Our state has the ability to regulate greenhouse gasses but has yet to do so. If the DEP were to begin regulating, including a moratorium on new fossil fuel projects, we could prevent making climate impacts worse. We need a moratorium now because In New Jersey there are currently five proposals for new natural gas power plants and seven for new gas pipelines, with more potentially coming. Not only is this bad for our climate, but air pollution can cause asthma attacks and put people with heart problems, lung problems or children at risk.

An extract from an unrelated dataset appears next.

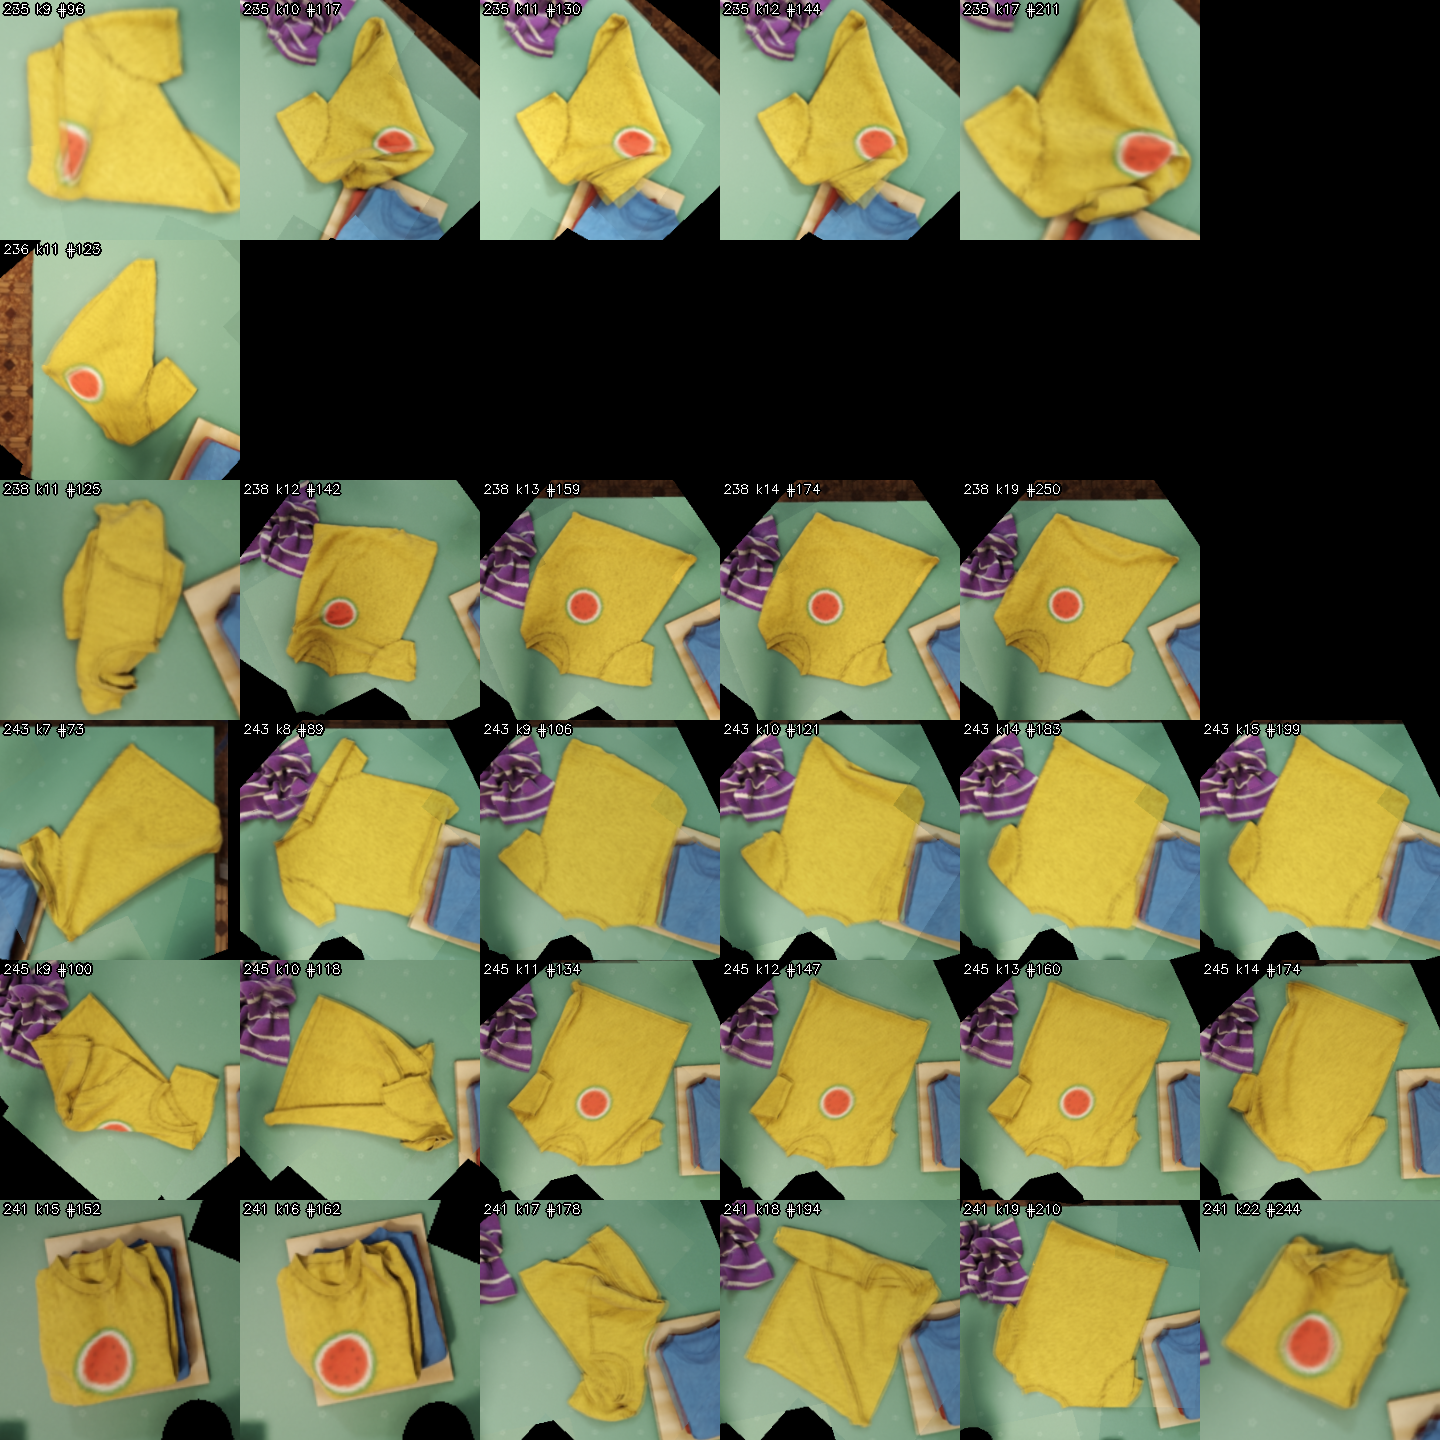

“In order to fight climate change be reducing greenhouse gasses, we must take bold action against fossil fuels. This is why we are urging Governor Murphy to put in place a moratorium on all new fossil fuel projects and infrastructure including power plants, pipelines and more. We need to be focusing on renewable energy, such as solar and wind power, that does not release carbon and other GHG that exacerbate the effects of climate change. By doing this, we will also work to clean our air and water and transition to a green economy with more green jobs,” said Jeff Tittel. “It’s more important than ever that New Jersey becomes a leader on clean energy but will never get to 100% renewable energy as long as natural gas is a threat.”

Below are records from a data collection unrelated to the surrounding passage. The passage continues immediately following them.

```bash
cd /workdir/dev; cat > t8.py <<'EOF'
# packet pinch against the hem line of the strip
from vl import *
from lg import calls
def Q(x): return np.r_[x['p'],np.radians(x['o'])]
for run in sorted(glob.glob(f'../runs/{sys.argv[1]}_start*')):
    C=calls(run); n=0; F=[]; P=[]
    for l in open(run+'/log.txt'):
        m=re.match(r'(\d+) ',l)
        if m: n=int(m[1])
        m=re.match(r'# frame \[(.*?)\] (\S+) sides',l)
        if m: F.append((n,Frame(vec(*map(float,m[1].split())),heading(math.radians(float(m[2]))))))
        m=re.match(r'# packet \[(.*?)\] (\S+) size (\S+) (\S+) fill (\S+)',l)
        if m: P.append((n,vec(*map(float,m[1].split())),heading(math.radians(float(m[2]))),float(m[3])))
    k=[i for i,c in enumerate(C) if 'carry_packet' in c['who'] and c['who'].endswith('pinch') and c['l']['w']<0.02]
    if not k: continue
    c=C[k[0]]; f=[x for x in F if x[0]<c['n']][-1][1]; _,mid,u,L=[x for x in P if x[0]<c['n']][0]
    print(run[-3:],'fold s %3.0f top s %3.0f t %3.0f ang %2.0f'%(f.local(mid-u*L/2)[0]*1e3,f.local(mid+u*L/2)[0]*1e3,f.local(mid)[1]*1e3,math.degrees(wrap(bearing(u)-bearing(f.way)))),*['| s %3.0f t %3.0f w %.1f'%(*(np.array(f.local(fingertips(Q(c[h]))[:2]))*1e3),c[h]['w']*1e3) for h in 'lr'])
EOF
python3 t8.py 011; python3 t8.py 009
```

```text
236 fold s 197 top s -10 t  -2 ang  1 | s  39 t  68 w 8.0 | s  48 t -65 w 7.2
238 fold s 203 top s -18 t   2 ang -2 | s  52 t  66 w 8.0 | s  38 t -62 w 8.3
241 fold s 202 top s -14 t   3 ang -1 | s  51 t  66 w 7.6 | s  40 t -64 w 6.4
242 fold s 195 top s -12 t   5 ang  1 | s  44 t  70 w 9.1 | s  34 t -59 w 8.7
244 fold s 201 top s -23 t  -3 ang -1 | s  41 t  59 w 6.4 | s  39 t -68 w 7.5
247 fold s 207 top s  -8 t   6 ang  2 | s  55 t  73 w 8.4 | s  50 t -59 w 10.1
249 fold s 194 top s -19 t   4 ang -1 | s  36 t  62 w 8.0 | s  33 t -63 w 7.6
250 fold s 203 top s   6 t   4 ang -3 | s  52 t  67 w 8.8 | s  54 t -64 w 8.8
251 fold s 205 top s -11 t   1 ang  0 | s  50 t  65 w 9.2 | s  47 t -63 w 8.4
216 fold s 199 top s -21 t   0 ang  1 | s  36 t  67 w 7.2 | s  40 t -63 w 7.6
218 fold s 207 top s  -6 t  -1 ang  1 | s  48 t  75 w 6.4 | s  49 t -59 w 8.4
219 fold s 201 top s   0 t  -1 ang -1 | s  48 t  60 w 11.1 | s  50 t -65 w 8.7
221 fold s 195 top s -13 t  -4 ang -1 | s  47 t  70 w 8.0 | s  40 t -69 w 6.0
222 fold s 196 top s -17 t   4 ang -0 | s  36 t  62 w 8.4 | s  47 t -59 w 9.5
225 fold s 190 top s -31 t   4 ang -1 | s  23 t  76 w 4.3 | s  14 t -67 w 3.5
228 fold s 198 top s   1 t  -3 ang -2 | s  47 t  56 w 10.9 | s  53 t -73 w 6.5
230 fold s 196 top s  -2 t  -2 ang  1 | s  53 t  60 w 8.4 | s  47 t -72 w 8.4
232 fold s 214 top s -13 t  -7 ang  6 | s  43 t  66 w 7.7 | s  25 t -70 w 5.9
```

We need to be taking a multi-state approach to tackling sea level rise and climate change. We must reduce greenhouse gasses and protect coastal ecosystems with natural features like flood storage and blue and green roofs, not building concrete walls that only redirect the flooding problem while causing other issues. We need to rebuild more resiliently to fix problems of the past such as implementing green building codes, energy efficiency standards and retrofitting stormwater systems that do not work. We can meet the Paris Accords, stop fossil fuel infrastructure, and move to a green economy.

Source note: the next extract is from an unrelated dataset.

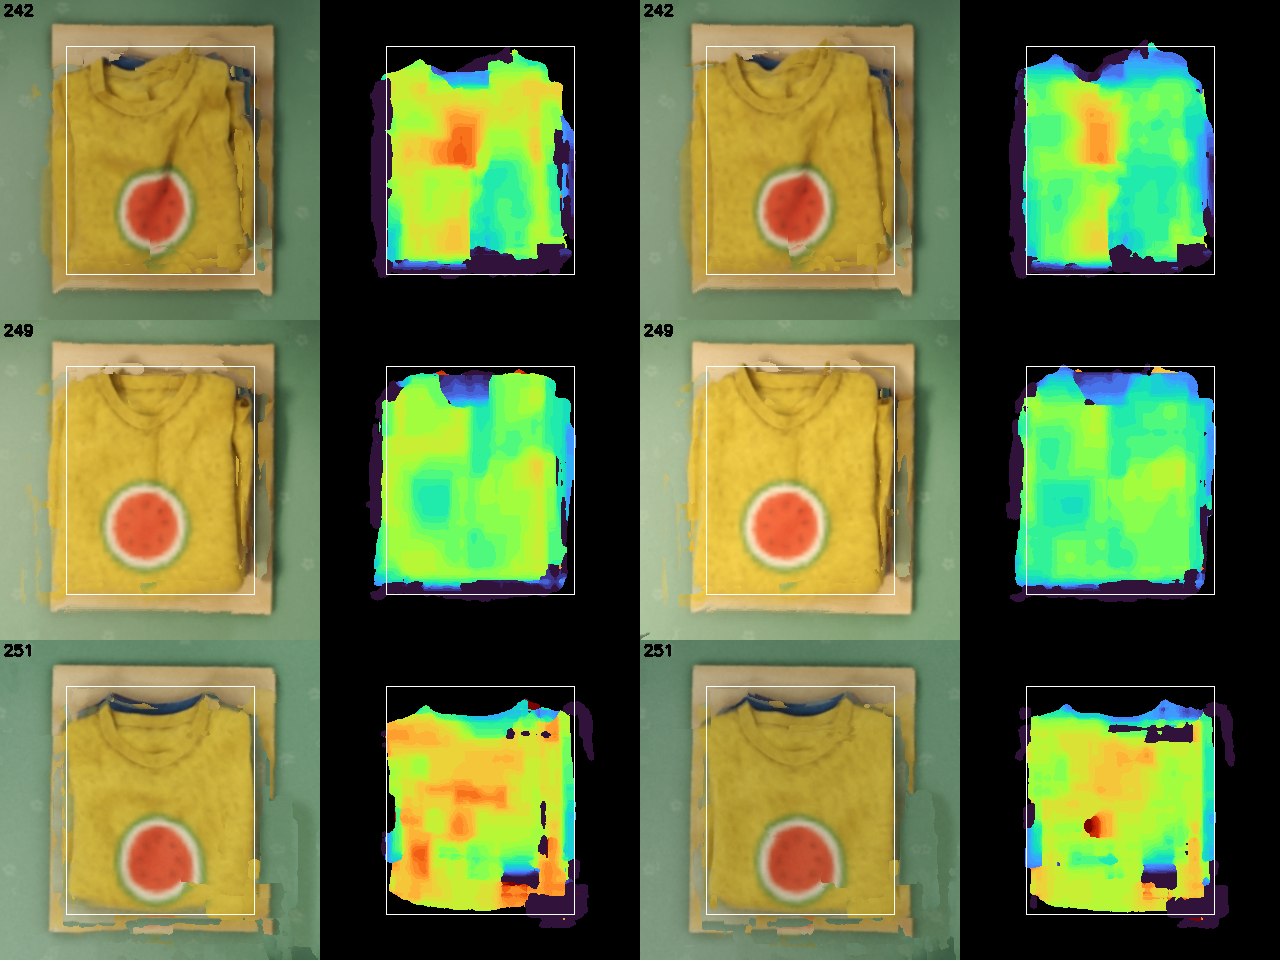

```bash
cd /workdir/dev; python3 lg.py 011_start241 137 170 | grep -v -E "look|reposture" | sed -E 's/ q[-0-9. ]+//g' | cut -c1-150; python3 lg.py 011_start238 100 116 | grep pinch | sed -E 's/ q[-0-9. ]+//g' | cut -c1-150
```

“On the Anniversary of Sandy, we know that another similar event is 17 times more likely to happen again. Our state is still dragging our feet and we must take extreme actions to plan for climate change and sea level rise. Nature is already planning for us with flood after flood. We’re not stronger than the next storm and we need to take this situation seriously. We need the Murphy Administration to restore stronger protections for floodplains, waterways, and wetlands to reduce flooding. We also need to stop proposed large development in these areas that lead to increased flooding and pollution,” said Jeff Tittel, Director of the New Jersey Sierra Club. “This situation is serious and urgent. We must act now to become smarter than the next form with an aggressive agenda to fight climate change and sea level rise impacts.”